Dalam sesi diskusi, KH. Mujab juga menyoroti pentingnya edukasi kepada pelaku usaha sebagai bagian dari penguatan ekosistem halal nasional. Menurutnya, auditor tidak hanya berfungsi sebagai pemeriksa, tetapi juga memiliki peran strategis dalam memberikan pemahaman kepada pelaku usaha mengenai penerapan Sistem Jaminan Produk Halal yang benar sehingga mampu meningkatkan kepatuhan terhadap regulasi.

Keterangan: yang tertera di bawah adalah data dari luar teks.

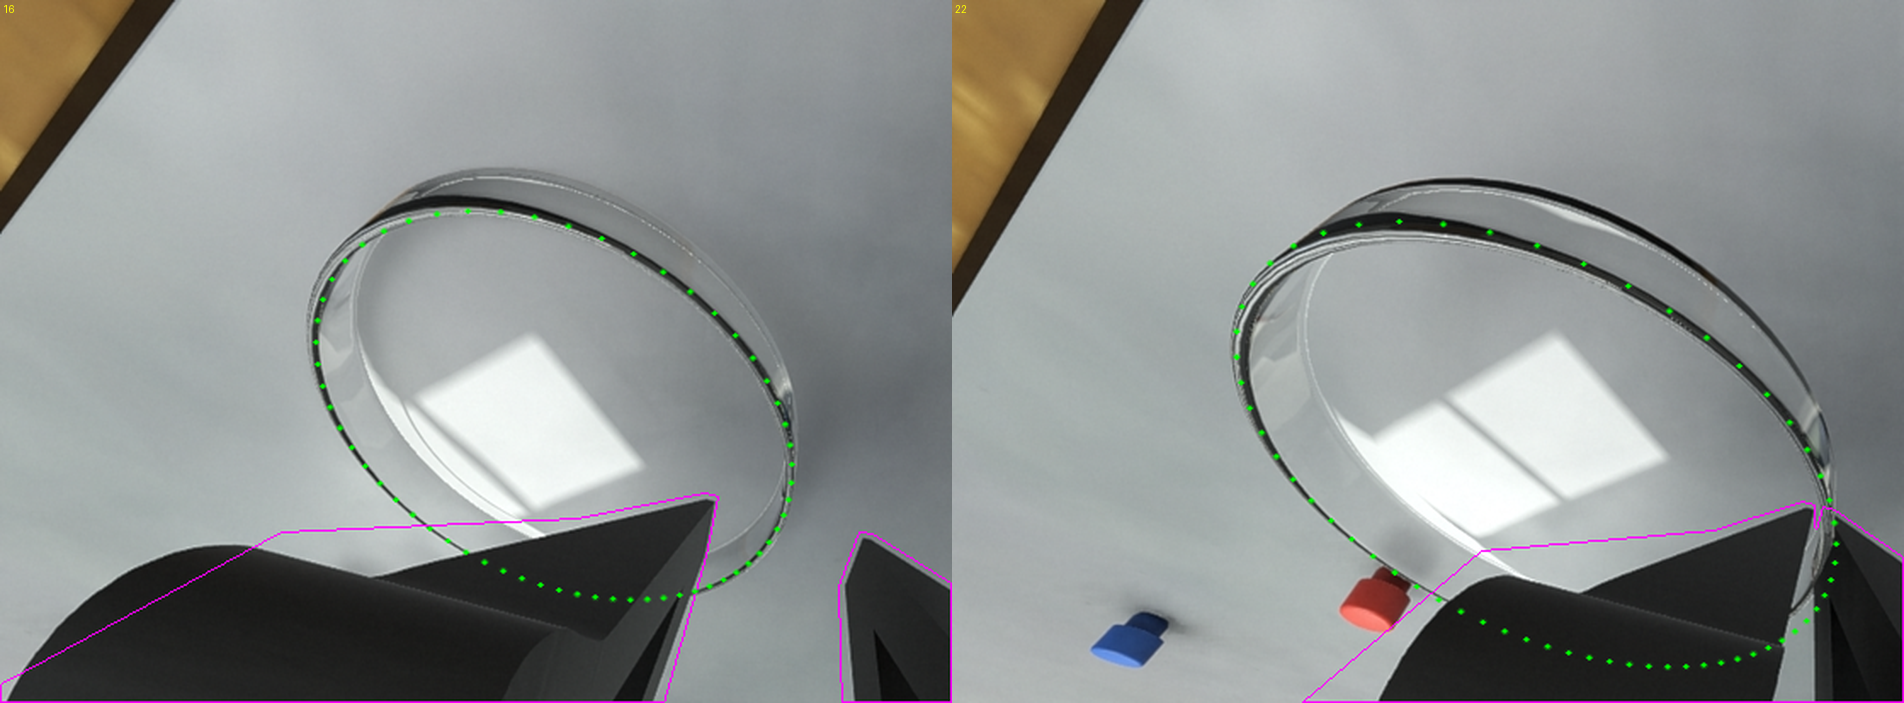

Melalui materi tersebut, peserta Raker memperoleh pemahaman yang lebih komprehensif mengenai keterkaitan antara proses audit dan penetapan fatwa halal. Penguatan pemahaman ini menjadi bagian dari strategi Halal Synchro yang diusung LPH UIN Maulana Malik Ibrahim Malang dalam menyambut implementasi Wajib Halal Oktober 2026, yaitu menyelaraskan kompetensi auditor, kualitas hasil audit, serta koordinasi antar lembaga agar proses sertifikasi halal berjalan secara profesional, akuntabel, dan sesuai dengan prinsip syariah.

Sejalan dengan tema yang diusung, Raker LPH UIN Malang juga menjadi momentum untuk memperkuat sinergi seluruh auditor halal dalam mencapai target penyelesaian pengajuan sertifikat halal tahun 2026. Melalui penyamaan persepsi, peningkatan kompetensi, dan penguatan integritas, LPH UIN Malang berkomitmen untuk mendukung suksesnya implementasi Wajib Halal Oktober 2026 sekaligus meningkatkan kepercayaan masyarakat terhadap sistem jaminan produk halal di Indonesia.